Data & Society report: Searching for Alternative Facts

In Searching for Alternative Facts, Data & Society Postdoctoral Scholar Francesca Tripodi uses Christian practices of Biblical interpretation as a lens for understanding the relationship between so-called “alternative” or “fake news” sources and contemporary conservative political thought. The report was featured in The Washington Post and Nieman Lab and cited by The Guardian, Slate, and The American Press Institute, among others.

Bonus: Tripodi shared insights from her report in the Medium Feature blogpost, How Trump Voters Decide Who to Trust.

Need medical help? Sorry, not until you sign away your privacy

“In the era of data-driven medicine, systems for handling data need to avoid anything that feels like manipulation—whether it’s subtle or overt. At a minimum, the process of obtaining consent should be separated from the process of obtaining care.” – Data & Society Research Lead Mary Madden, MIT Technology Review

Bonus: Next year, look out for a fresh set of Data & Society primers focusing on topic areas such as health and surveillance, health and misinformation, and “healthy tech.”

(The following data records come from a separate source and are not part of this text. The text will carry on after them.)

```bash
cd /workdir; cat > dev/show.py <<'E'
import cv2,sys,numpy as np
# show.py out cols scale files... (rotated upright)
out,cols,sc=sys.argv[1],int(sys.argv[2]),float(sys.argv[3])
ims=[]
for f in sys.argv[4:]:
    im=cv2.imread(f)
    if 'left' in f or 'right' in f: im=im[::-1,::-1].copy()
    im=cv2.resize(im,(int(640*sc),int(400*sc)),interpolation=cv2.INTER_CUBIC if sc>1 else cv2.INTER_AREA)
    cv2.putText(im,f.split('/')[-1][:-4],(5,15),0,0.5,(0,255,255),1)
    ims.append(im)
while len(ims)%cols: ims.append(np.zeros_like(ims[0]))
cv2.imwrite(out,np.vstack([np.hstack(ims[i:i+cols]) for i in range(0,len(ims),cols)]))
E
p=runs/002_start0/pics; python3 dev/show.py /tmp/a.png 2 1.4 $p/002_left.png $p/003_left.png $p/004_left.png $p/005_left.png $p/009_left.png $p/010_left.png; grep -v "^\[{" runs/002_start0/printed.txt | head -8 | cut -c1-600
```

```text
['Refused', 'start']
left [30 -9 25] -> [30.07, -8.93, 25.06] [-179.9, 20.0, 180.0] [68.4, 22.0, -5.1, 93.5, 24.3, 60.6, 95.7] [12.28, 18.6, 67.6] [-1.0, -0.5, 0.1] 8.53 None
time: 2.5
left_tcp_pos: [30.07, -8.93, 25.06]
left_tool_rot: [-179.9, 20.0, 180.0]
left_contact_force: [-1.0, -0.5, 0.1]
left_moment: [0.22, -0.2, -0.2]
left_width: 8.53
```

Data & Society report: Governing AI

Research Lead Mark Latonero shows how human rights can serve as a “North Star” to guide the development and governance of artificial intelligence in his report, Governing AI.

Bonus: After hosting a convening to discuss the intersection of human rights and artificial intelligence, Latonero and Research Analyst Melanie Penagos curated a blog series with contributions from participants. Check it out here.


(not pictured: Marianna Bastashevski)

Data & Society 2017-2018 Fellows

In June, Data & Society’s 2017-2018 Fellows wrapped up their fellowship with presentations on their projects from the past year. Topics ranged from the distributed web of care to data science ethics. Watch their talks below:

  • Fellows Talk 1: Online Speech Regulation: A Comparative Perspective; Tussling with Privacy on the Internet; Data Science Ethics.
  • Fellows Talk 2: Collective Care: Transforming Digital Security into Digital Power; Making Algorithms Stumble.
  • Fellows Talk 3: Algorithmic Accountability & Transparency in Criminal Justice Software; Privacy from the bottom-up: Can technology empower communities?; Distributed Web of Care.